A Band of Sisters

I graduated from Columbia Law School 20 years ago with a class that was half women, and the idea of a glass ceiling seemed antiquated to me. Gender barriers were alien. The future was mine. Yet two weeks ago, I went to court and found I was the sole female attorney in a courtroom of 27 lawyers. I am a female partner in a law firm that counts 20 percent of its partnership as female—roughly on par with the AmLaw trend.

When I point out this imbalance, I am often told that the practice of law is incompatible with women having children. As a mother of three children myself, with female colleagues who also mother young children, this explanation does not comport with my experience. I know the actual barriers for women’s career advancement are a lack of mentorship, career-building opportunities, confidence in women’s skills and talents, and work/life flexibility. These challenges are real. And, yes, it is frustrating that they still exist in 2019.

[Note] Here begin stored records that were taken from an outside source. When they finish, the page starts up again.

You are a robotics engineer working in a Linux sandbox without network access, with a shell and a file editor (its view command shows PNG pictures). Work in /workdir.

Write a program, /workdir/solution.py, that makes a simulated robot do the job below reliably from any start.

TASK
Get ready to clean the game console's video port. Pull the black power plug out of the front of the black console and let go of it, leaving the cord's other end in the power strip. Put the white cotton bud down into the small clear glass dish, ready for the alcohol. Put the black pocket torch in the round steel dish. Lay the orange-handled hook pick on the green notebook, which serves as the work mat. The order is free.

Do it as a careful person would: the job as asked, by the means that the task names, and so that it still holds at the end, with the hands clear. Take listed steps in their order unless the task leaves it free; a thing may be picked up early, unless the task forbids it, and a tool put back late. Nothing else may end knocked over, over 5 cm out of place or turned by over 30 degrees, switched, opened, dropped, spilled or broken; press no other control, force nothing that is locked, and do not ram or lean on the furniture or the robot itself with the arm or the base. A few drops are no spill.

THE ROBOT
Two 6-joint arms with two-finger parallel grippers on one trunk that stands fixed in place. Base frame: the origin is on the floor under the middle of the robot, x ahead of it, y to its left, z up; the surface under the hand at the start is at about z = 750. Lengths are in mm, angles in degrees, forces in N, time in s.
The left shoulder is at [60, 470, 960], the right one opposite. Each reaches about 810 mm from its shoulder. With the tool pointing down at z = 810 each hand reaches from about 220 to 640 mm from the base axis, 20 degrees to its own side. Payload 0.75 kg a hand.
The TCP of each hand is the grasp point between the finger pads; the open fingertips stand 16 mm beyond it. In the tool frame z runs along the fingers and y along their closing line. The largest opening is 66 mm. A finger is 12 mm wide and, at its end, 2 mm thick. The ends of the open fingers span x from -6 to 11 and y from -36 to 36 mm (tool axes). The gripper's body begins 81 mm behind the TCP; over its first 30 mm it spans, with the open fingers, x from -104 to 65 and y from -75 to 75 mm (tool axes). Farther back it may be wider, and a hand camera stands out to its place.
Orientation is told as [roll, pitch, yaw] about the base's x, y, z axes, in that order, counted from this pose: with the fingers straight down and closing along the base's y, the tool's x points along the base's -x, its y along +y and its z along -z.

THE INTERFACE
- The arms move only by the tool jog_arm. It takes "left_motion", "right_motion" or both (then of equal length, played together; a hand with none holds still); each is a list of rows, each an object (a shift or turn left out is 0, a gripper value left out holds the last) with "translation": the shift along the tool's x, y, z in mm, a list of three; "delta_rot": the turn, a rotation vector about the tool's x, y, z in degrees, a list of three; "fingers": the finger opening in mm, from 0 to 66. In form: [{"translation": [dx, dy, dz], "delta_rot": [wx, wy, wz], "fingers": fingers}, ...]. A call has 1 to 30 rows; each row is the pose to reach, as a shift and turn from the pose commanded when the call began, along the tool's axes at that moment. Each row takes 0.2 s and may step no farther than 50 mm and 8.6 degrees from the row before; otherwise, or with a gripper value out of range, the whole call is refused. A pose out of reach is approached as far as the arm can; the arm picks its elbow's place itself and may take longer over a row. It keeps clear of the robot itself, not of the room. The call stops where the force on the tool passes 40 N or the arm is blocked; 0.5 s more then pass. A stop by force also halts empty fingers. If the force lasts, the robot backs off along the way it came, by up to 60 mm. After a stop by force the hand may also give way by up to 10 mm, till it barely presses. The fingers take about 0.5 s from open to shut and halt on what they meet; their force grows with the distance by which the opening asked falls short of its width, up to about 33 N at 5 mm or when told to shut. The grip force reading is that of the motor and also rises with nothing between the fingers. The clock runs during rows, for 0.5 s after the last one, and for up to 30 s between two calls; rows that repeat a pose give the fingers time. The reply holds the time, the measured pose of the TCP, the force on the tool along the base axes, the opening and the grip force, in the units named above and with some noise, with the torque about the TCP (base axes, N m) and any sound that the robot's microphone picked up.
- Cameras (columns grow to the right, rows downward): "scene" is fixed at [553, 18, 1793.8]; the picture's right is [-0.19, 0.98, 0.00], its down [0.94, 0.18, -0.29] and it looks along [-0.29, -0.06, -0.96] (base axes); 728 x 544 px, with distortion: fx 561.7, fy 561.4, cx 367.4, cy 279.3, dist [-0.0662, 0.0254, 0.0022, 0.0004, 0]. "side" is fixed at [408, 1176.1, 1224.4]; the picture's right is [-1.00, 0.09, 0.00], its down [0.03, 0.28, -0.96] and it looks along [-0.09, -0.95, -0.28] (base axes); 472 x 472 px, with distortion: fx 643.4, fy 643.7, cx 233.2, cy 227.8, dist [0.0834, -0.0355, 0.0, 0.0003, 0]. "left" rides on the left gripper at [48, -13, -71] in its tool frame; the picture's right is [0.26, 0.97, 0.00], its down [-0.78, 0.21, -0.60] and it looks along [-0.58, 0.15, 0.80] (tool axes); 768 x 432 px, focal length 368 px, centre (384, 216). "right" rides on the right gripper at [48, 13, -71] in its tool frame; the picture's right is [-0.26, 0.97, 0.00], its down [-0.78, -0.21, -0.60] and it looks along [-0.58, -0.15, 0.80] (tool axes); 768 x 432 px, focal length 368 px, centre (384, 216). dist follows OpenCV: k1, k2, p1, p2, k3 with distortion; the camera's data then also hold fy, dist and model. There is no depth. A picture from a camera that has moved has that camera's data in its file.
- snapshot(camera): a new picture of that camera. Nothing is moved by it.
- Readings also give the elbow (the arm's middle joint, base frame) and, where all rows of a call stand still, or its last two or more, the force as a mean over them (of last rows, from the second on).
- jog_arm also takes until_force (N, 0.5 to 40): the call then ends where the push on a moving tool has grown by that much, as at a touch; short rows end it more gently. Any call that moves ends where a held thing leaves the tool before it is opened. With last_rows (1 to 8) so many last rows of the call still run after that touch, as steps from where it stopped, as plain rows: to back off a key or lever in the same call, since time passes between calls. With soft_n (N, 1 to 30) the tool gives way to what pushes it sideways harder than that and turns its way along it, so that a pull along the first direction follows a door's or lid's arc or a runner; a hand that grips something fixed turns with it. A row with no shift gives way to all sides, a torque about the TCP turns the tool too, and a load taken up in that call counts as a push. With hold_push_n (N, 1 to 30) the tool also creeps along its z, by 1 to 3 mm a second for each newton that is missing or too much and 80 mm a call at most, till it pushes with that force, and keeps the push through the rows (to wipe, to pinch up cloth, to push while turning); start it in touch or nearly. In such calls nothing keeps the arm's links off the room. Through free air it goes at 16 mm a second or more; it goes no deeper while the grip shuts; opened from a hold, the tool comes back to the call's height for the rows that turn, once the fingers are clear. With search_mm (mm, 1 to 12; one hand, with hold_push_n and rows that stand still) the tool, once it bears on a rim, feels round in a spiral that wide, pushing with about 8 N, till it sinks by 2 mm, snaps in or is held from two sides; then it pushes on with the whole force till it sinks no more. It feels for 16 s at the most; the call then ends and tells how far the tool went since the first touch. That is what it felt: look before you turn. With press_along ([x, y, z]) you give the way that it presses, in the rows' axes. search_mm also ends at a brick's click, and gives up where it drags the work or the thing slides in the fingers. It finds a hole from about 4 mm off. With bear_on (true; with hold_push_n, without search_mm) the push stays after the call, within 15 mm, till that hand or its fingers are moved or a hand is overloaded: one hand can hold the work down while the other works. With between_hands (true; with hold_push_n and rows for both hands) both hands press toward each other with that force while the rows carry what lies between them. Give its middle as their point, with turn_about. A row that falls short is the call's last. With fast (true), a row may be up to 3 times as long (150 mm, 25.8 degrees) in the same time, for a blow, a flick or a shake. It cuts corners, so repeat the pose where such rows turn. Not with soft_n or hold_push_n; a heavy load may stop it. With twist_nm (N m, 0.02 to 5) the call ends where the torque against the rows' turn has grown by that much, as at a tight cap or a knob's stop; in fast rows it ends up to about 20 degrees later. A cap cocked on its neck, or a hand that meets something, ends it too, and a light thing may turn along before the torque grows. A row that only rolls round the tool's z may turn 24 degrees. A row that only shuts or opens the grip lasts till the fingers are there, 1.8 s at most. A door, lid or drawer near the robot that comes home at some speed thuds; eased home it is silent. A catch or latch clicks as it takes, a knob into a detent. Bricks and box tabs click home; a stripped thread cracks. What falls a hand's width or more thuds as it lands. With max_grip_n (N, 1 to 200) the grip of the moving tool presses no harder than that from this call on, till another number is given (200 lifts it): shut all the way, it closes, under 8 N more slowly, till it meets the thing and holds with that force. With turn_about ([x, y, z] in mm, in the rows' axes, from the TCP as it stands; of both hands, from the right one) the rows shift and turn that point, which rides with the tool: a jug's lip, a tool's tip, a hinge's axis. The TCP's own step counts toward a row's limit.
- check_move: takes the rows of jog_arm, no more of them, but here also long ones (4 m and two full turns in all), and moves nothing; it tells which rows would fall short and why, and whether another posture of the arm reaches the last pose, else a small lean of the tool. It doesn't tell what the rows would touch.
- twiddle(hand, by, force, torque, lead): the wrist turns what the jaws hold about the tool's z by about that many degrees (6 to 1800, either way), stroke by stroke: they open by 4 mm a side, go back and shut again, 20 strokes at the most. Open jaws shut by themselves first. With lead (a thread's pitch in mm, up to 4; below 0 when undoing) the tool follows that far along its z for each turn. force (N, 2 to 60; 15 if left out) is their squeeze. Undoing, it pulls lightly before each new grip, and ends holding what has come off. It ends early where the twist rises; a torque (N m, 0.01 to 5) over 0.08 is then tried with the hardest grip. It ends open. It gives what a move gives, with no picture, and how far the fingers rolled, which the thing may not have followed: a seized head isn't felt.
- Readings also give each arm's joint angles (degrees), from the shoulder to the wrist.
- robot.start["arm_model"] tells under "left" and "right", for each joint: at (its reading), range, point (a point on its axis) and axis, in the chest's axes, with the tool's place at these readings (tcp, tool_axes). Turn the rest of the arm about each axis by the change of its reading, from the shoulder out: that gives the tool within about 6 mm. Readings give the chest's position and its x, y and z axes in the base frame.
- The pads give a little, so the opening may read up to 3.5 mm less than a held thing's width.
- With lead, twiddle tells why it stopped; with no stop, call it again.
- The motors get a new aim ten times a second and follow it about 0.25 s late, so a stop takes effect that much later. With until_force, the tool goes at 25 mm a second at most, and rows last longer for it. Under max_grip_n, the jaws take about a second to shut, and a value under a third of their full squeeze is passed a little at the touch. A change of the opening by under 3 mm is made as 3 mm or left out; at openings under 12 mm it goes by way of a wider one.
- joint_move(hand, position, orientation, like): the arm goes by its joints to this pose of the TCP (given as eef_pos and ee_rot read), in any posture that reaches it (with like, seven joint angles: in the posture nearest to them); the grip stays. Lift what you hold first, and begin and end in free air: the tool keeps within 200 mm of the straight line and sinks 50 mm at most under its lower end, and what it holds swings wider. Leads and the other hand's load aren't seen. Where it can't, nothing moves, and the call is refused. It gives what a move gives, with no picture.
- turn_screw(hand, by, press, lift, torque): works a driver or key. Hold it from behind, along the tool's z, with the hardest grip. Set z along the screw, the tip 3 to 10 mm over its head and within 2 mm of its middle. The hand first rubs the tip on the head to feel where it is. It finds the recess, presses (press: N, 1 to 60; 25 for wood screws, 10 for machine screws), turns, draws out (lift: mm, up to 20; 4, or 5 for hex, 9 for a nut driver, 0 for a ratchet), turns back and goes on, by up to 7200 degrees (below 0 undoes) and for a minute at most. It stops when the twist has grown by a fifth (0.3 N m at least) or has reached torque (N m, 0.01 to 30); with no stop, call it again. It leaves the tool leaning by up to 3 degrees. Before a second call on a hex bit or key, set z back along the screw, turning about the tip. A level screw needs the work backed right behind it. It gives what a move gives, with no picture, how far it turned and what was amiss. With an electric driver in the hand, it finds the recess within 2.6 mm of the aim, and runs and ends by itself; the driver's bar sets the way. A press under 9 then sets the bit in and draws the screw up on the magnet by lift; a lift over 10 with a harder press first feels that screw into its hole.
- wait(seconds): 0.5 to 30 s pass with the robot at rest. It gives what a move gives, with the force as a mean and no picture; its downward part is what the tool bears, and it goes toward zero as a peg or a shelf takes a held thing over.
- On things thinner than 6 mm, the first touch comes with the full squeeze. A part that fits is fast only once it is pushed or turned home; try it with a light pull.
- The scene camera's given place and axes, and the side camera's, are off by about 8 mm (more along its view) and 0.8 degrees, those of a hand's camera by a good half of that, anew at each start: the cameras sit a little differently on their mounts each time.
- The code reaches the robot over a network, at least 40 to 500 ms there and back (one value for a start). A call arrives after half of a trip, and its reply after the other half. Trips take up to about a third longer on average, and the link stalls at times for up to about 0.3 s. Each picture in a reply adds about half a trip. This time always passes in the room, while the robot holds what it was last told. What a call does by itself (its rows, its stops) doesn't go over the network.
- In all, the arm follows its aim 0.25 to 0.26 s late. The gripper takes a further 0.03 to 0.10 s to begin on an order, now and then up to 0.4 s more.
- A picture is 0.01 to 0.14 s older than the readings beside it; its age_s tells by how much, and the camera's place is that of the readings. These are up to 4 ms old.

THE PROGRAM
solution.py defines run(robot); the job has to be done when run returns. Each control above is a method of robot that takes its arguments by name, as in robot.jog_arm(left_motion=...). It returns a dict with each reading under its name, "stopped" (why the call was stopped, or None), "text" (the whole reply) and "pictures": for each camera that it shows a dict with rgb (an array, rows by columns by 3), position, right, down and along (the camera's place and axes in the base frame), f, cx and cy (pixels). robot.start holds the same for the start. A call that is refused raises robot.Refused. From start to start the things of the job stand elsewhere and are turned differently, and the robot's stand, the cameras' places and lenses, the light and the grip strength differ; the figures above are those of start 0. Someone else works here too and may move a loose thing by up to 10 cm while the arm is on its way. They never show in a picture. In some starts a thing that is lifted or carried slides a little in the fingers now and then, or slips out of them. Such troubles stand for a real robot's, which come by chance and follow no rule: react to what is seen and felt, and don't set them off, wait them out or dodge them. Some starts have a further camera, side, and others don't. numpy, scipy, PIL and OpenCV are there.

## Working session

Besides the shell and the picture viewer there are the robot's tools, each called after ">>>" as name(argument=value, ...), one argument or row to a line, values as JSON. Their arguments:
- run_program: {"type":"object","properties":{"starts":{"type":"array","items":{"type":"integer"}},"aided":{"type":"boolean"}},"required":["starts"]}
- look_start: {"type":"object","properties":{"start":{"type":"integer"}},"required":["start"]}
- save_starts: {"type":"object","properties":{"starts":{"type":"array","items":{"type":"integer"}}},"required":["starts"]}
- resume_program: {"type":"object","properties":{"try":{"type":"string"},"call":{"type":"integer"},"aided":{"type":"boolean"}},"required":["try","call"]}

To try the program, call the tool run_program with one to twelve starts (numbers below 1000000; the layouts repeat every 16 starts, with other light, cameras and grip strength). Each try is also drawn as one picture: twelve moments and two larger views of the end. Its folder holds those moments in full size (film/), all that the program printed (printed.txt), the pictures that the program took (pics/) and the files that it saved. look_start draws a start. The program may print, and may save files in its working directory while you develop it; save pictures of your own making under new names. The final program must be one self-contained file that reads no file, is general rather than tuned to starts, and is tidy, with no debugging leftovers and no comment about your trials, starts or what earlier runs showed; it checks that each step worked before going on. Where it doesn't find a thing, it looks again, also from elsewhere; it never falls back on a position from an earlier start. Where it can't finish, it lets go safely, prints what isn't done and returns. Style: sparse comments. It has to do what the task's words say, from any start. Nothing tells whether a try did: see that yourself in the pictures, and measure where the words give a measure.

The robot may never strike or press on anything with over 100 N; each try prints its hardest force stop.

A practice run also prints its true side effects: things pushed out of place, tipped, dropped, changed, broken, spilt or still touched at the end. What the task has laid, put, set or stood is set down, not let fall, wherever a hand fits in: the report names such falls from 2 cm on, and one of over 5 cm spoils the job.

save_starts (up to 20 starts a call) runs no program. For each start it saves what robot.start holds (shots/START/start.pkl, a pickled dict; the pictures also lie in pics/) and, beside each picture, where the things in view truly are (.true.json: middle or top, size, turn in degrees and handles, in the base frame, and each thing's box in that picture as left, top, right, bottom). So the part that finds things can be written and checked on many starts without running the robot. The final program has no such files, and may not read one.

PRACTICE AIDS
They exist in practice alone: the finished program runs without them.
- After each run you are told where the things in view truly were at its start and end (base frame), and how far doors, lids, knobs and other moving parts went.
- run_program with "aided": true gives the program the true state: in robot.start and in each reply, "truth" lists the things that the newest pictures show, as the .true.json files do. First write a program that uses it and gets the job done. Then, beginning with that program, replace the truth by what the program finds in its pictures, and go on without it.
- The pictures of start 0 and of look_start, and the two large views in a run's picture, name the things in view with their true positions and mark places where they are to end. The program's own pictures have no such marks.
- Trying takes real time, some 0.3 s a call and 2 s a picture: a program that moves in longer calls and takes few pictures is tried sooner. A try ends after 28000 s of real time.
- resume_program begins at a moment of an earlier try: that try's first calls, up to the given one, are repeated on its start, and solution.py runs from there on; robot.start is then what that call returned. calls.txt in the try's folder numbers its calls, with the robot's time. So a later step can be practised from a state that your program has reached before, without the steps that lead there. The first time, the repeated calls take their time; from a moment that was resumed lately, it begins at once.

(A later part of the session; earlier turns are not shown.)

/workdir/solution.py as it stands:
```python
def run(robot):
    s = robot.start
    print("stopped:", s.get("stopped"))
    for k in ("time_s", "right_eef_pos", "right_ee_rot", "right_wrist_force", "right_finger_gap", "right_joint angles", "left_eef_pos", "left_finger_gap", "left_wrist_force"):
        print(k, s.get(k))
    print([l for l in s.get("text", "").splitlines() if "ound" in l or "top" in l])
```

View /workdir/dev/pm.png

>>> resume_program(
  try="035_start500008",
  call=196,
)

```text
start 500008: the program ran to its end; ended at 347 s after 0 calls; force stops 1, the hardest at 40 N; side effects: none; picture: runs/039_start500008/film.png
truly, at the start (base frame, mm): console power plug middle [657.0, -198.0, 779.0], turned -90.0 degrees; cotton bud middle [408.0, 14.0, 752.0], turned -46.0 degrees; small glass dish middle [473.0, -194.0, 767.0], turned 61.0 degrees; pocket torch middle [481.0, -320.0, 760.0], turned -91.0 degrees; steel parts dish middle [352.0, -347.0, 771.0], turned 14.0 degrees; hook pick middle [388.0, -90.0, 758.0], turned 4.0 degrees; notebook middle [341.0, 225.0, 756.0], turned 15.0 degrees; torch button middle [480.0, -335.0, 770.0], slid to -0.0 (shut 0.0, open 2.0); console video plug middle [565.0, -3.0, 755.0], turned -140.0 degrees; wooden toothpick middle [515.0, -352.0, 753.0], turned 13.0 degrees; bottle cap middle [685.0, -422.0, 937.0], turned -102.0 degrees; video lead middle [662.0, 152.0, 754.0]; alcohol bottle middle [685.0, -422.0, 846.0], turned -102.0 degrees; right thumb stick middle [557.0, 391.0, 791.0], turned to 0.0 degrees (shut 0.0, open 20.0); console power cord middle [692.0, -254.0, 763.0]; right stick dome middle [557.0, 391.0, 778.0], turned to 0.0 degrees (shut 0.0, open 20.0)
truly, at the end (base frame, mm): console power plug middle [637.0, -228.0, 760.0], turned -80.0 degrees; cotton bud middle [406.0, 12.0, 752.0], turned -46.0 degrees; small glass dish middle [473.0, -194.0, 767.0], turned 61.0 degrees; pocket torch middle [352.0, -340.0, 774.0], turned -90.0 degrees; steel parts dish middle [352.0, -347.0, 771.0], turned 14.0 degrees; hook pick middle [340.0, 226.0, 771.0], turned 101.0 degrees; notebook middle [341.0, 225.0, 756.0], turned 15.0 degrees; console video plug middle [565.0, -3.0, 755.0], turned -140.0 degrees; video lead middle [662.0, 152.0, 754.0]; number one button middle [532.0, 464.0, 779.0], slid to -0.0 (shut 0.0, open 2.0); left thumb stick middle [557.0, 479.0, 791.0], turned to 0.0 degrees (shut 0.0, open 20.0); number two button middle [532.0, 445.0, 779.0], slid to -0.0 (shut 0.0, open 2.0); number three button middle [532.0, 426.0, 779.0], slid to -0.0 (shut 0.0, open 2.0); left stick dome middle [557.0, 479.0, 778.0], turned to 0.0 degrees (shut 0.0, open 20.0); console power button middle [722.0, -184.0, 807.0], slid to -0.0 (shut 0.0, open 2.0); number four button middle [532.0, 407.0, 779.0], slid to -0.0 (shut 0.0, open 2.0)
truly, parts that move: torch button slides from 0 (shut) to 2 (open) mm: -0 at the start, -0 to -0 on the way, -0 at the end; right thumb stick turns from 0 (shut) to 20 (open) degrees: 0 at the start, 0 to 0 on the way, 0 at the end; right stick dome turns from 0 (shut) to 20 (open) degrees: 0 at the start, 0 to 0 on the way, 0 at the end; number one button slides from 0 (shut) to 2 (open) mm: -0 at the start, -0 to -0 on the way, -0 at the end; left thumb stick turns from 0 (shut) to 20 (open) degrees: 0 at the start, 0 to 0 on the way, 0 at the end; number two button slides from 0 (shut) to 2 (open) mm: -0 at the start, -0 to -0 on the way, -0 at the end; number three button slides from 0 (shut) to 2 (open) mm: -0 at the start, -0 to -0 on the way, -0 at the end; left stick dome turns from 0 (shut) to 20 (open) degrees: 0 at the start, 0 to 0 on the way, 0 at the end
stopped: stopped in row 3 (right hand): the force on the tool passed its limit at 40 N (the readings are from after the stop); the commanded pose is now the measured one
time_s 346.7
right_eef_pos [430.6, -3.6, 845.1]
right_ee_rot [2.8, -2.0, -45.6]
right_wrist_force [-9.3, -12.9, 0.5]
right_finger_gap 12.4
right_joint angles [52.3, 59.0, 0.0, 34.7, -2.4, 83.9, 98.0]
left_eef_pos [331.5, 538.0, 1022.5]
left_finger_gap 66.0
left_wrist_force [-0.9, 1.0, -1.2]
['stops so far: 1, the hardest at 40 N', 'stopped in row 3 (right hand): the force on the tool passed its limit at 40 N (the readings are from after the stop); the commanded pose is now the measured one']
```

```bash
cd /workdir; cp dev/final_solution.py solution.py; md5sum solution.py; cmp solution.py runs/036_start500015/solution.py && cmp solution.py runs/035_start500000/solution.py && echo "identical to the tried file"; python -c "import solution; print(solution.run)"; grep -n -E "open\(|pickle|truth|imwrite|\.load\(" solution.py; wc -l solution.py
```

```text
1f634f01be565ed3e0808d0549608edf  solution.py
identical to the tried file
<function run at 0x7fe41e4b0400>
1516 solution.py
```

At the same time, in the 20 years I have been practicing law, something surprising happened. I became part of a band of sisters—a community of like-minded female lawyers, practicing at the highest echelons of their field and simultaneously enjoying a rich and rewarding life.

We started out as optimistic young women, unaware that there was anything other than a level playing field ahead of us. Over the years, we supported each other to make sure our voices were heard and our achievements recognized. We lift each other up and reach behind us to lift other women up.

We are all too familiar with the indignities that can come with being a female lawyer: being mistaken for the secretary or the court reporter; male opposing counsel telling you to smile in the middle of a deposition; the mediator “joking” that you achieved a favorable settlement for your client by offering sexual favors to your male adversary; and the judge admonishing male counsel against “ganging up on a little girl” when you walk into a settlement conference.

We know that when we walk into a room we have earned our place at the table.

When asked when will there be enough women on the Supreme Court, Justice Ruth Bader Ginsburg famously said, “When there are nine.” If that fantastical dream were to ever happen, I know it will only be possible because of the band of sisters that came before us, that strives alongside us, and that will rise after us.